引用:エネルギー白書2014(p.216)|経済産業省

ドイツの再生可能エネルギー比率は25.4%

ドイツといえば元々原発推進派であったメルケル首相が方針を転換し、2022年までに国内の原発を全て閉鎖するとしたことで有名です。
そのため、
「ドイツ=原発をやめて、太陽光発電などの再生可能エネルギーに舵を切った国」 というようなイメージがついていますが、これは実は違います

ドイツの再生可能エネルギーの取り組みはもっと以前2000年には目標設定がなされており、上記の原発閉鎖を発表した時点では既に再生可能エネルギーの比率は20%を超えていました。
そして今は2020年までに35%という目標を掲げており、直近でのその比率はとうとう25.4%まで上がっています。
日本の電源構成比(2012年時点)引用: 2012年度の電源別発電電力量構成比|電気事業連合会
ドイツの電源構成比(2013年時点)引用: 新エネルギー小委員会 欧州調査報告(p.34)|経済産業省

再生可能エネルギーの内訳は日本と大違い

日本が2030年に目標としている姿(再生可能エネルギー比率20%超)を既に達成しているドイツですがその内訳はかなり違います。

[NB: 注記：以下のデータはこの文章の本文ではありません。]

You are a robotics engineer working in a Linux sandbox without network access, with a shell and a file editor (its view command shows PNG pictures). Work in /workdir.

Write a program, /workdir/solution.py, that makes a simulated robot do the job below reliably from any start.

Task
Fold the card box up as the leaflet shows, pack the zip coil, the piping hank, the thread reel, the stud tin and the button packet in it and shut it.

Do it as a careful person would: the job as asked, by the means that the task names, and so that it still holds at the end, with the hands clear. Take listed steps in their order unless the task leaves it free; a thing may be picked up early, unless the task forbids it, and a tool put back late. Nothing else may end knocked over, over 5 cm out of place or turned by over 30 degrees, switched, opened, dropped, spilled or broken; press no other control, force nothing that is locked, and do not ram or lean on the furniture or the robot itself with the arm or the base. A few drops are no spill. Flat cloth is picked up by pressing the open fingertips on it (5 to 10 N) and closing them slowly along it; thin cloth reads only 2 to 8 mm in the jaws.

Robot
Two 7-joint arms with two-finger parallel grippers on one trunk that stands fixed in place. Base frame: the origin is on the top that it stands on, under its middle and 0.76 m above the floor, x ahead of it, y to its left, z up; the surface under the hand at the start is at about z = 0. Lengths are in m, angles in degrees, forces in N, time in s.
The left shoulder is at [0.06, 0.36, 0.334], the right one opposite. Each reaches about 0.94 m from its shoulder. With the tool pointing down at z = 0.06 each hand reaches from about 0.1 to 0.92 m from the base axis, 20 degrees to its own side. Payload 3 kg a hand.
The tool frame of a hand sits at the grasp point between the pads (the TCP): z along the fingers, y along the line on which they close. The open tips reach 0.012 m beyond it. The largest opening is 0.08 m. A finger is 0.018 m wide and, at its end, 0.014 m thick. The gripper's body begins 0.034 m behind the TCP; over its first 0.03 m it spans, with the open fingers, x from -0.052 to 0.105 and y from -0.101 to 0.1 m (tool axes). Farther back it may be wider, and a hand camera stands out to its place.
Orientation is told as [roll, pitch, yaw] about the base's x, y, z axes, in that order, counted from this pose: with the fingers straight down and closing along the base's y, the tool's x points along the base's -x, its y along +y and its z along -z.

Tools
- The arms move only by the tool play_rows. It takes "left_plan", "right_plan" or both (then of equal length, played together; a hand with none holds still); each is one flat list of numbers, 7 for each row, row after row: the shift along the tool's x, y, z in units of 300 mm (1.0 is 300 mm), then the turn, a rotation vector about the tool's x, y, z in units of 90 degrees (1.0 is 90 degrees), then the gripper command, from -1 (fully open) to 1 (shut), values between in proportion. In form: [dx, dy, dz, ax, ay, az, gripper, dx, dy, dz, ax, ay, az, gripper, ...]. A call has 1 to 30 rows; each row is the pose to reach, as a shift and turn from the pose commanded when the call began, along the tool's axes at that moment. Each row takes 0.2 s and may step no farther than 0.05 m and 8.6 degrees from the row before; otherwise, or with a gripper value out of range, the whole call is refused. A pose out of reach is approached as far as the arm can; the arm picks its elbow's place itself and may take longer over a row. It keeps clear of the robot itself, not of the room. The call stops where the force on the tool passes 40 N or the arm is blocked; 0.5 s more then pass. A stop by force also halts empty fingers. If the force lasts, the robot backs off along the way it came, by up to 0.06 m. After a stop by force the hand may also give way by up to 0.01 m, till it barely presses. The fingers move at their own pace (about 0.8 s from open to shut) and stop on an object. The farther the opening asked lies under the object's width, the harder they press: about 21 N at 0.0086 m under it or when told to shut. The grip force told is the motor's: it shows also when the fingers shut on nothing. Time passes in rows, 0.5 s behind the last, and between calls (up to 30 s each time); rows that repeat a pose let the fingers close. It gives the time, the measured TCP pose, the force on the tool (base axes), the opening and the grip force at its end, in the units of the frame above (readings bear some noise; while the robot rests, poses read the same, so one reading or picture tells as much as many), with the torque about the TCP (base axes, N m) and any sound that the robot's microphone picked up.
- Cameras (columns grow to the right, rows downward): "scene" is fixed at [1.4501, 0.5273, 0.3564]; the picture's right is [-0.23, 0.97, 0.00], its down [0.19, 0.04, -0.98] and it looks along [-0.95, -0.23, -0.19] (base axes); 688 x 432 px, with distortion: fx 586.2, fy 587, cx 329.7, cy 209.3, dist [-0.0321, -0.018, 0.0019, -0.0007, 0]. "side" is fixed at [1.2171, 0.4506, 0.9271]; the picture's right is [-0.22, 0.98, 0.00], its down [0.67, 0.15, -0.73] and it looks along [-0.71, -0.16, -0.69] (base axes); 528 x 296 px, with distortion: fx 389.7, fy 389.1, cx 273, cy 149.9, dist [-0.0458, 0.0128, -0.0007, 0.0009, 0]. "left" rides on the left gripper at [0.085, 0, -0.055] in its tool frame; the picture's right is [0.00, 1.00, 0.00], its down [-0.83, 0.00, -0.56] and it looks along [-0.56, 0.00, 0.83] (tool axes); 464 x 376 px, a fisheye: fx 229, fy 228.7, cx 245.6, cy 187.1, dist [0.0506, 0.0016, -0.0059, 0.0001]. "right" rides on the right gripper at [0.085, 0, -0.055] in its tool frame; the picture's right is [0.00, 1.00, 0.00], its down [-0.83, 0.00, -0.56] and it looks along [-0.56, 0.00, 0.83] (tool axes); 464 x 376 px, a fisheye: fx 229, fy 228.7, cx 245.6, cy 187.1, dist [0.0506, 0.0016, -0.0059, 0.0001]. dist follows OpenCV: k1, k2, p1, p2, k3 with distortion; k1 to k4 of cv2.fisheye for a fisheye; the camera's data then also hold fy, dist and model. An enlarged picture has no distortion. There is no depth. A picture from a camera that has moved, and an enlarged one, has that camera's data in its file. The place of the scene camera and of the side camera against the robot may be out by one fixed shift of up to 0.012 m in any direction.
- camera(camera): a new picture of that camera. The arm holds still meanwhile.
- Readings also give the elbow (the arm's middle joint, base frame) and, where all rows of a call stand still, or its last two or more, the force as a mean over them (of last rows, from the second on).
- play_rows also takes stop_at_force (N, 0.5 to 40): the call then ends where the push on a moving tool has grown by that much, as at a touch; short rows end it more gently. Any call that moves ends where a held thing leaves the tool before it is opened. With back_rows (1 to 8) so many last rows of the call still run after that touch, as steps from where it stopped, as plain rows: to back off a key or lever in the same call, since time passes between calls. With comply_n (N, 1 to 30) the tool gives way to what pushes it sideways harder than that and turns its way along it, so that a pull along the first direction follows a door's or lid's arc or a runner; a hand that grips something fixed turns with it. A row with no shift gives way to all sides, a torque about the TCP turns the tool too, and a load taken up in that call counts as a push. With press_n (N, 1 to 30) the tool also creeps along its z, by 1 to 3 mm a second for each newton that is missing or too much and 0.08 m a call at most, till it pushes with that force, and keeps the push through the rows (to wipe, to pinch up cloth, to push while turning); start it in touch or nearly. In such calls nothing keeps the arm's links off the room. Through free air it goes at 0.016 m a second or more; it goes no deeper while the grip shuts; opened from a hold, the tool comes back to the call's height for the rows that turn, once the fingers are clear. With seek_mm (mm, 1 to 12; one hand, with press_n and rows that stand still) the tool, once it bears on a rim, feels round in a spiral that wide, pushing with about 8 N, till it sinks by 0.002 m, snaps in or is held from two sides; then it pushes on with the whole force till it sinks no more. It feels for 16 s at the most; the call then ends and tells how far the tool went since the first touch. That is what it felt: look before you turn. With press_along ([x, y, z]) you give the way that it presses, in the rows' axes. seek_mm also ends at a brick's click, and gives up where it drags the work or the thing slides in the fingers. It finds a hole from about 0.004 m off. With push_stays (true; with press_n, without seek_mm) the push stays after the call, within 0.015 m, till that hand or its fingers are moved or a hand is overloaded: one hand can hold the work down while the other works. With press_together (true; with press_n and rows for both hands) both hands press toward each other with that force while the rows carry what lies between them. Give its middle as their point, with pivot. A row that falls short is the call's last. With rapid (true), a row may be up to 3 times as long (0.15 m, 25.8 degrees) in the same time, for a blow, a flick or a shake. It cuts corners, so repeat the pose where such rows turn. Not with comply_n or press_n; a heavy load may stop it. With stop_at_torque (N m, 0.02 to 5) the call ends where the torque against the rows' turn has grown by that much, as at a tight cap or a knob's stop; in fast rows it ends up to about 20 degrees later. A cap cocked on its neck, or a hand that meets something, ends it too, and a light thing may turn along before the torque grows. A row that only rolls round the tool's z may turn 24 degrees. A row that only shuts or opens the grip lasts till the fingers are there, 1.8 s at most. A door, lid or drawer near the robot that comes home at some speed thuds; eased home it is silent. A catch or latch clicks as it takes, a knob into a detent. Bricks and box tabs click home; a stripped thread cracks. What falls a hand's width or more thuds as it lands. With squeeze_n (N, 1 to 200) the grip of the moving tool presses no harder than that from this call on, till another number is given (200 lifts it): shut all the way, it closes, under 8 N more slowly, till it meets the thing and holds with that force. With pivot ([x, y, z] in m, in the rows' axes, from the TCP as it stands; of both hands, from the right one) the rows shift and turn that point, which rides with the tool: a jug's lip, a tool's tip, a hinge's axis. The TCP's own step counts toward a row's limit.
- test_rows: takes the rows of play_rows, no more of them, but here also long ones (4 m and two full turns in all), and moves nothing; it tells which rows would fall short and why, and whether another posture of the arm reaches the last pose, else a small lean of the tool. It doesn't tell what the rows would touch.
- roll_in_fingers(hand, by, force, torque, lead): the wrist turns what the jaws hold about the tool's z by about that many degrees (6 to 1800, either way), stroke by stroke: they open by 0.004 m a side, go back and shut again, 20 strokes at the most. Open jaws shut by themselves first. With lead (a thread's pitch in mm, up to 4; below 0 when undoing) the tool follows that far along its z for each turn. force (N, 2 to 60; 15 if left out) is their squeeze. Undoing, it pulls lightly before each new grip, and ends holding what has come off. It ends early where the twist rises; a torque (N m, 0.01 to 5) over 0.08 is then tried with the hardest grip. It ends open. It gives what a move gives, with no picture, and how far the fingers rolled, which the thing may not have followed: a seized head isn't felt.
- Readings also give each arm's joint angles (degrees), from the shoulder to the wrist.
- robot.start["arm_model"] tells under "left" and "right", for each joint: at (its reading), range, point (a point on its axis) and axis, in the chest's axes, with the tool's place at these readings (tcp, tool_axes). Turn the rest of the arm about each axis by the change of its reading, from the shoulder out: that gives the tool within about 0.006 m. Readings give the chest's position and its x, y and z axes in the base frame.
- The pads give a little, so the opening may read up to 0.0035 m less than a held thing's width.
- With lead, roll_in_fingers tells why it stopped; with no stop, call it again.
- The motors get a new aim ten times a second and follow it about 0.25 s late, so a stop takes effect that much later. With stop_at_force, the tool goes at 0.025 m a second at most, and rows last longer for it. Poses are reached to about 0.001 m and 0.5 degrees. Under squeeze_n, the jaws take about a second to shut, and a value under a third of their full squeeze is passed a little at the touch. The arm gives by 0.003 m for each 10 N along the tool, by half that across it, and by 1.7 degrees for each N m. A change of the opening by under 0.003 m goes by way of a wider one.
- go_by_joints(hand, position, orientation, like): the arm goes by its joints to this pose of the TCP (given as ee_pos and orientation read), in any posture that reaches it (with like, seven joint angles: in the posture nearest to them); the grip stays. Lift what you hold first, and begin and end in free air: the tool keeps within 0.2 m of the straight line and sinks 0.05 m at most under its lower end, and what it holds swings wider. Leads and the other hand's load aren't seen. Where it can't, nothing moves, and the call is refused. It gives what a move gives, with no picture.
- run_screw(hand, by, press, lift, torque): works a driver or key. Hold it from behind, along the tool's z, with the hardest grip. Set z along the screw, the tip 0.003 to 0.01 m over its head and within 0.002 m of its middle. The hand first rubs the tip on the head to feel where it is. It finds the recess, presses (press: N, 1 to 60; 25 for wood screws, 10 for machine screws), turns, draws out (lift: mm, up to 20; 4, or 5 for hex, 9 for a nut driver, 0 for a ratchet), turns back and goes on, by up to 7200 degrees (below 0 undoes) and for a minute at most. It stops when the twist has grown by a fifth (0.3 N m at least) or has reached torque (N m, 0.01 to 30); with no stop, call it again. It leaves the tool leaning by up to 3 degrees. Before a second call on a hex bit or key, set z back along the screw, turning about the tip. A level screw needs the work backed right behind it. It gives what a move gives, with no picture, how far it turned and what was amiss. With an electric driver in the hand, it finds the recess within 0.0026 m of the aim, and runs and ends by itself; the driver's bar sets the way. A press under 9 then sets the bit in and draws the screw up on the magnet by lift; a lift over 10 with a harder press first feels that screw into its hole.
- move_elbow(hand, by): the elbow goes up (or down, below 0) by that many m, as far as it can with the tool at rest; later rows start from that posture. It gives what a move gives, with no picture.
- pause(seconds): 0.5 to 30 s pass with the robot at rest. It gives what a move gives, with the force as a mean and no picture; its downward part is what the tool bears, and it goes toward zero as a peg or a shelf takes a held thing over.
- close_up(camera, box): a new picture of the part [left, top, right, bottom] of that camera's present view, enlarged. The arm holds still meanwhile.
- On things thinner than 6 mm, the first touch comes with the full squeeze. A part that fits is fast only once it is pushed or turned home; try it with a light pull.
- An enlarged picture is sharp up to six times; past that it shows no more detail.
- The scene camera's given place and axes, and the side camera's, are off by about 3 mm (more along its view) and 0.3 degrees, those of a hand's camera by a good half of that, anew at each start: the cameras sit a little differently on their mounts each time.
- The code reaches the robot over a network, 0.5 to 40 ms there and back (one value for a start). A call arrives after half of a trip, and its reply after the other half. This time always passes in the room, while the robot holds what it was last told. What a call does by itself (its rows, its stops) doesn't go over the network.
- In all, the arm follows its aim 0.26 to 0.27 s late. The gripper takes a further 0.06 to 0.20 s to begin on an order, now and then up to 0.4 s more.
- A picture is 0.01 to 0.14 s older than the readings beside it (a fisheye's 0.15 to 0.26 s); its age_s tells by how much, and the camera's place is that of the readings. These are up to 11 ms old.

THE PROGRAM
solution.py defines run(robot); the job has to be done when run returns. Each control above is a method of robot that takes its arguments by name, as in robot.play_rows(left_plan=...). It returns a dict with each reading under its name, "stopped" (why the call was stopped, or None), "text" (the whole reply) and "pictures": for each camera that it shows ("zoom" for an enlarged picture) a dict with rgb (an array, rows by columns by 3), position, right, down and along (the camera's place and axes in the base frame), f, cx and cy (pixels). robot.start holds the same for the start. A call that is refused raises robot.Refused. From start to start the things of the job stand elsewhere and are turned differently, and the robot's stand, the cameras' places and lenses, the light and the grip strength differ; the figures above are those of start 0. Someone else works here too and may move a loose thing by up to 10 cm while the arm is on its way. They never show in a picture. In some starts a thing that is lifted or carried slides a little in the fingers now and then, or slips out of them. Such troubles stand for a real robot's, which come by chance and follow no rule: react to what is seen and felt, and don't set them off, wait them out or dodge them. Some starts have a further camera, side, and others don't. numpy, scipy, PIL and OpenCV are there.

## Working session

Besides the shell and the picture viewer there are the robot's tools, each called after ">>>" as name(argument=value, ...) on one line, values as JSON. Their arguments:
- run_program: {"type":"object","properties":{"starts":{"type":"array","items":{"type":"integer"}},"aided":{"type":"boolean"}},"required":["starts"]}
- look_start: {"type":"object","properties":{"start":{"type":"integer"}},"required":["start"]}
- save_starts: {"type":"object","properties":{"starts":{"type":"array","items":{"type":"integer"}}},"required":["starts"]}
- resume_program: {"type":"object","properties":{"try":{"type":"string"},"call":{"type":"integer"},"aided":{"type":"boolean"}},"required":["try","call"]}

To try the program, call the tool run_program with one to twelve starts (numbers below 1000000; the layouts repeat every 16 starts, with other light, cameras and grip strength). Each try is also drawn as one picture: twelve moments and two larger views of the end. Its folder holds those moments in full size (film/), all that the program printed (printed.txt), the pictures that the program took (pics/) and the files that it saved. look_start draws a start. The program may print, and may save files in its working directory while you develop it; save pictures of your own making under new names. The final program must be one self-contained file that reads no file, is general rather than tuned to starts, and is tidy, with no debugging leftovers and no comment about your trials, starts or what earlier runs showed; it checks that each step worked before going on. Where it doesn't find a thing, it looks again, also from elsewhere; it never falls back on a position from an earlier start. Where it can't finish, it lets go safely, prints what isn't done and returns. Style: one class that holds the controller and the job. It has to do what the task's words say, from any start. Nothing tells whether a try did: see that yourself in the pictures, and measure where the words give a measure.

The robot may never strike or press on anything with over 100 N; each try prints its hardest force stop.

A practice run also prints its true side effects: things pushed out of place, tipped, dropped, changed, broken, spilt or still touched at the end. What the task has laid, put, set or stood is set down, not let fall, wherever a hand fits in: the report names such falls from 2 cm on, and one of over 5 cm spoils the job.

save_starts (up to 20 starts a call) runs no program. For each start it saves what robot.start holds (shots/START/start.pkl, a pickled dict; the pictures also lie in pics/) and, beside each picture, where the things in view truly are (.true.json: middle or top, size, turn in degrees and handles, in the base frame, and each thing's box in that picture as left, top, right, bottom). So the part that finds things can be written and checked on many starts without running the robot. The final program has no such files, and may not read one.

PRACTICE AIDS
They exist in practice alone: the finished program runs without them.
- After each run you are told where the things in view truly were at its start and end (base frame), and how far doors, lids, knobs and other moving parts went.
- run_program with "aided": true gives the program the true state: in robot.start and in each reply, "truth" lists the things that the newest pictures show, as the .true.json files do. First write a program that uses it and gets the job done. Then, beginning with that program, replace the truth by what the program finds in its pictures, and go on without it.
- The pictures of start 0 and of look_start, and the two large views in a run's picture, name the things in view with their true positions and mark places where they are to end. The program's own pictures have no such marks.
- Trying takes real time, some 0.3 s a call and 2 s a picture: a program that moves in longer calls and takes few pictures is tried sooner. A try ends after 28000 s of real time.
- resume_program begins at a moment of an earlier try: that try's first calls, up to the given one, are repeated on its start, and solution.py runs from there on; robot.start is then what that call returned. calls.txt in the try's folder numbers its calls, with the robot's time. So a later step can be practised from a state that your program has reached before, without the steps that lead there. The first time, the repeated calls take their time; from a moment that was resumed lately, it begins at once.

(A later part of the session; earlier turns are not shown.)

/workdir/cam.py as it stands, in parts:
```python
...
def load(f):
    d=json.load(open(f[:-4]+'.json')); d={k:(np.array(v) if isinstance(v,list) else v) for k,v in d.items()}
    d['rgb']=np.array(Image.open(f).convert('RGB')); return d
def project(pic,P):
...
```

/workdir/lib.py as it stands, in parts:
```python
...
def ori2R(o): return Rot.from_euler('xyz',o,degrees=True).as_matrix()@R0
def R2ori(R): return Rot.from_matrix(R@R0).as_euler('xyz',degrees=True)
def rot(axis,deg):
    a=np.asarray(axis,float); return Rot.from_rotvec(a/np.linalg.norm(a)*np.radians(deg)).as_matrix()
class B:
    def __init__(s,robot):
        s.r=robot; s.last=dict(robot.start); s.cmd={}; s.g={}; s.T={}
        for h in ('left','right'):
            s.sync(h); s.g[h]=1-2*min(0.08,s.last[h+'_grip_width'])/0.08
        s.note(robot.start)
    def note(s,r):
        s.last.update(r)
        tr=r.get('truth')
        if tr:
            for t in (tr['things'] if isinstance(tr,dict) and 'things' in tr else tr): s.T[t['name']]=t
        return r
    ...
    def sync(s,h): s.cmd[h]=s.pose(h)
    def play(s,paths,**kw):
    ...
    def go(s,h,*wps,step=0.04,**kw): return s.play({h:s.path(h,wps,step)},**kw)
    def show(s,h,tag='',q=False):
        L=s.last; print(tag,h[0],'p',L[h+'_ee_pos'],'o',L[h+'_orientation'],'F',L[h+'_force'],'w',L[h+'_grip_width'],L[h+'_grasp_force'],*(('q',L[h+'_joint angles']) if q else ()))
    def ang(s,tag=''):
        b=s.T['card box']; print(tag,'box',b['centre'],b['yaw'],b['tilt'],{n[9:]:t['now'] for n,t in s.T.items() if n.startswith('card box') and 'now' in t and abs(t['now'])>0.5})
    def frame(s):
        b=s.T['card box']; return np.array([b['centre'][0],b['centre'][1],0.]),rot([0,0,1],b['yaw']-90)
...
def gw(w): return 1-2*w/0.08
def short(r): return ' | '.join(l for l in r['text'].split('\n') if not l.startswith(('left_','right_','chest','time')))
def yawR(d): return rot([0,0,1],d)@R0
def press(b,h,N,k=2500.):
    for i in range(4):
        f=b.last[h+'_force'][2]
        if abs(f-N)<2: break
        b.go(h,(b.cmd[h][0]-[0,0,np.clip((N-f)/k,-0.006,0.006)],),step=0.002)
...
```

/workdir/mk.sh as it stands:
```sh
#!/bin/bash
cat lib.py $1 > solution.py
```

日本は太陽光5.6%、風力1.7%、地熱1.0%、バイオマス2.1%、水力10.5%とそのほとんどを太陽光と水力で賄おうという計画です。
ところがドイツは、風力がかなり大きいシェアを占めていますし、バイオマスの比率も高く、全体的にバランスが良いことがわかります。
引用: 新エネルギー小委員会 欧州調査報告(p.35)|経済産業省

ドイツの再生可能エネルギー賦課金は高い

もちろん反動として日本でも今少し話題になりだして再エネ賦課金の上昇は当然あります。

現在日本の再生可能エネルギー賦課金は平均的な家庭で一か月あたり262円です。
ところがドイツでは2,366円と10倍近くあります。

再生可能エネルギー賦課金の問題は、これから日本が直面する課題でもあります。
引用: 新エネルギー小委員会 欧州調査報告(p.36)|経済産業省

まとめ

ドイツの電源構成を見て羨ましいと思ったのは事実ですが、純粋に日本と比べる訳にはいかないのは、ヨーロッパの場合ヨーロッパ全体が電力・ガス管網で相互に繋がっているからです。
ドイツの電力が不足しても、他の国から電気を供給してもらうことが可能なのです。

例えば仮にドイツが原発を0にしても、お隣のフランスの原発比率は80%近くあります。
ドイツで電気が足りなくなった時に、フランスの原発を中心に発電した電気を供給してもらう、ということもあるのです。

実際EUは、EU全体として2020年までに再エネ比率を少なくとも20%という目標を立てています。
ヨーロッパ全体のエネルギーミックスで見ていかないと実態は分からないので、これはこれで機会を見てまとめてみたいと思います。